Arrow-right Camera
The Spokesman-Review Newspaper
Spokane, Washington  Est. May 19, 1883

Large Piece Of Twa Plane Recovered

Associated Press

Divers in the TWA Flight 800 recovery effort mined a mother lode of wreckage Saturday, retrieving a huge double-decker chunk of the plane - complete with seats, windows, even a coffeepot.

The 40-by-60-foot piece of airplane - 15 windows long - was brought ashore by barges only hours after several other large, recognizable sections of fuselage were unloaded - one with the red-and-white TWA markings clearly visible.

On Friday, the plane’s sunken cockpit was located; officials expected to spend most of the weekend surveying it in preparation to raise it. Also recovered Friday and Saturday were seven more bodies, bringing the total number of victims recovered to 191.

Although investigators suspect a bomb caused the Paris-bound plane to explode July 17, killing all 230 people aboard, they have yet to come up with conclusive evidence. And they have not completely ruled out the possibility of a mechanical malfunction.

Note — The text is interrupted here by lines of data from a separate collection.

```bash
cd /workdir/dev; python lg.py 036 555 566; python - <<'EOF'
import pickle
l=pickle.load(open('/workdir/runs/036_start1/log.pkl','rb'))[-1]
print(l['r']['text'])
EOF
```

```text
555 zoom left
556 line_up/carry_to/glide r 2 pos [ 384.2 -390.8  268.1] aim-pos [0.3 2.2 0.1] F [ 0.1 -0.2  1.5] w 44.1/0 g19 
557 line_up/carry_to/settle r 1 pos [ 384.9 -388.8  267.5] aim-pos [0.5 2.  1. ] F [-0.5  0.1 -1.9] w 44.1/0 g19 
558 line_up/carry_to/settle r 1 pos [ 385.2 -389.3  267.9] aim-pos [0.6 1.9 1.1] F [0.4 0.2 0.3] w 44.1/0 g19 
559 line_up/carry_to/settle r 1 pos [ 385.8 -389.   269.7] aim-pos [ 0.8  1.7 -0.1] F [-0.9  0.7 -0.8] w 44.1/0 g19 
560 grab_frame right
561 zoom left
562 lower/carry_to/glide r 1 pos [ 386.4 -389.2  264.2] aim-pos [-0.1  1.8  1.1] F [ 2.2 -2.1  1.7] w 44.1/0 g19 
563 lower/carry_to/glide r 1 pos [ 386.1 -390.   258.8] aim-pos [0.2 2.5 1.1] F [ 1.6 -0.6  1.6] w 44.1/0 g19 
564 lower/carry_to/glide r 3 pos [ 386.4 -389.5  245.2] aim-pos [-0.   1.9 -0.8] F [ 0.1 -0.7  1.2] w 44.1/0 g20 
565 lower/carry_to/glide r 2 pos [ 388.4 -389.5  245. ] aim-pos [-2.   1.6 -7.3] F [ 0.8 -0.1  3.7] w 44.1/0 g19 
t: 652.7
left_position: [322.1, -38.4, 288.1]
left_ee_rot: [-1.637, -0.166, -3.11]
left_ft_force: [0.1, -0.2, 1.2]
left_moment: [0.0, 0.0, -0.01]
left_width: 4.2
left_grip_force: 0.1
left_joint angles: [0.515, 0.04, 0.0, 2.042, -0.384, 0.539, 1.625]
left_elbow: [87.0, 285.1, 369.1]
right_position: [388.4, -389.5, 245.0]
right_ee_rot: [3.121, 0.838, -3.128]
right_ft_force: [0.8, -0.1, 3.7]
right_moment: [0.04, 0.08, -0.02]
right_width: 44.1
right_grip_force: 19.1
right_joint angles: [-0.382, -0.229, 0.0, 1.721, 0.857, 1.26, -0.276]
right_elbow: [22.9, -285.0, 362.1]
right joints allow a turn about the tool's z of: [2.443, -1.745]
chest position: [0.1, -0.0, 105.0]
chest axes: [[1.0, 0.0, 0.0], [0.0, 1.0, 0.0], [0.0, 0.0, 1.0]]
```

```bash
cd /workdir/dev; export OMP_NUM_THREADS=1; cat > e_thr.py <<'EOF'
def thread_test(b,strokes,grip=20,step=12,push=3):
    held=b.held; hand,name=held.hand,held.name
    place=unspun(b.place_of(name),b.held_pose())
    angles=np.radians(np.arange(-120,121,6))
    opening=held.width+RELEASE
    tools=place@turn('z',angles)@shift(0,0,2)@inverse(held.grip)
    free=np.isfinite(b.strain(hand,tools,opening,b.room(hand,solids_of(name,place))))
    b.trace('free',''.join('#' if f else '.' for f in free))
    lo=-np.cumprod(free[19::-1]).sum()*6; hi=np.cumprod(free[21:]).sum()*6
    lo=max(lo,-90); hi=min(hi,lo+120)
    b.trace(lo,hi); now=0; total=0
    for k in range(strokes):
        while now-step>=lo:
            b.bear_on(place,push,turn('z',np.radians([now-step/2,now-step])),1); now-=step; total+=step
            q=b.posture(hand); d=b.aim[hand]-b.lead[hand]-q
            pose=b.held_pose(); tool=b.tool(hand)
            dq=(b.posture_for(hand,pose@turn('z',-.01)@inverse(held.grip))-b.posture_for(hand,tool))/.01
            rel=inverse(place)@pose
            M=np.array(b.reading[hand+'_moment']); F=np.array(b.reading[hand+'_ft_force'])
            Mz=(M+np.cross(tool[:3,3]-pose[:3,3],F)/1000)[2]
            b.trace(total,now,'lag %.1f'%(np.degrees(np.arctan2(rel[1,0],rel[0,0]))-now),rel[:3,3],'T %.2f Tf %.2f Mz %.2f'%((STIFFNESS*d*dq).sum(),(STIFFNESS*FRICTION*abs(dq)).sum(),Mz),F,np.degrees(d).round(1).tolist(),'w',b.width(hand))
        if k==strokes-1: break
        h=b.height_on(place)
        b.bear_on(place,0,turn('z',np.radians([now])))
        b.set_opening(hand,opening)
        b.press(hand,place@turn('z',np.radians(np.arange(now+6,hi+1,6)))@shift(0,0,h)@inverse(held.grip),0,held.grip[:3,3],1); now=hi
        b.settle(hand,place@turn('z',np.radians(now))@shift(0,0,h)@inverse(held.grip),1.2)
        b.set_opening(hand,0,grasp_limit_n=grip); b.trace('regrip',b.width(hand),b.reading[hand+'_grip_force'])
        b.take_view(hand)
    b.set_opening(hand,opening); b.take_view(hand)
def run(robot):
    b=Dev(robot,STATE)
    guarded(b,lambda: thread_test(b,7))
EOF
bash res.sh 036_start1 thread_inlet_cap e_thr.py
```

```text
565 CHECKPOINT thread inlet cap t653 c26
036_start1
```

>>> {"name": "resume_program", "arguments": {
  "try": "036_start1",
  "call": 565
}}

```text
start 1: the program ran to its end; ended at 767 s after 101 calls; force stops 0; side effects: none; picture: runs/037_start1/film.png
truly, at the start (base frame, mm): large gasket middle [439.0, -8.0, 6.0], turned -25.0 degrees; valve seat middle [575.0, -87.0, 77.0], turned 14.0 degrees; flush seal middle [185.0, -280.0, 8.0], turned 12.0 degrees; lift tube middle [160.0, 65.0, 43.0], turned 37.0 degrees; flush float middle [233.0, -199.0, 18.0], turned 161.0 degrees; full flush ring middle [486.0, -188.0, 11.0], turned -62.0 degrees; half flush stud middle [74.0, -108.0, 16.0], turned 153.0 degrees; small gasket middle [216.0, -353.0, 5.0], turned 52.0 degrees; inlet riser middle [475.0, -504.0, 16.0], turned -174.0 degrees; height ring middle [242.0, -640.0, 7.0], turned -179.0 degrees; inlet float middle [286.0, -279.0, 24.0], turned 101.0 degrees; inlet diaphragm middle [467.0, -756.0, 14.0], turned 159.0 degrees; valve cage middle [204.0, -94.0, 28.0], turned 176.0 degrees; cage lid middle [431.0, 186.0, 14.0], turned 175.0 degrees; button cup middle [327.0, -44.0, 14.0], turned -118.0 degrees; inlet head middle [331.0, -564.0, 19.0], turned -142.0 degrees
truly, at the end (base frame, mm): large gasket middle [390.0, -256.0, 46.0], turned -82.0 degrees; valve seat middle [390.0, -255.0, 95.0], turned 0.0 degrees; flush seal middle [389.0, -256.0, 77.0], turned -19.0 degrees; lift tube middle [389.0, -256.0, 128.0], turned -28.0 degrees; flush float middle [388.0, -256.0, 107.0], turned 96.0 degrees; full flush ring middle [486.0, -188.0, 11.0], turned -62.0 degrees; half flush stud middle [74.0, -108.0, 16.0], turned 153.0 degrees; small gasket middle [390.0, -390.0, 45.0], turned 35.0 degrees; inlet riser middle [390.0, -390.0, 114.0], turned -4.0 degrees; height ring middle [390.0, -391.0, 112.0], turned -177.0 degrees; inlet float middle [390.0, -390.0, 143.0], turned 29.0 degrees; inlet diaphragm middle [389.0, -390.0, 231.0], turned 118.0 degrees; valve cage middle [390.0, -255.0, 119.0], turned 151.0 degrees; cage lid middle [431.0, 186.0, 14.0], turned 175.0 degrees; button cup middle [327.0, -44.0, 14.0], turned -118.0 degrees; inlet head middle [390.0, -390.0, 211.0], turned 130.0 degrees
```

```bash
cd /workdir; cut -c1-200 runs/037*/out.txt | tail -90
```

“We have yet to get to the point that we have a critical mass of information to make a determination,” said James Kallstrom, the FBI agent in charge of the probe.

Tests for chemical traces of explosives have so far yielded nothing. But Kallstrom said some fragments of the plane are still being tested for bomb residue by sophisticated equipment in Washington, D.C.

Any debris that could bear chemical traces of a bomb is initially tested by a portable machine in a hangar in Calverton, N.Y., where investigators are reconstructing the aircraft bit by bit. Promising fragments are transported to Washington for more sophisticated tests.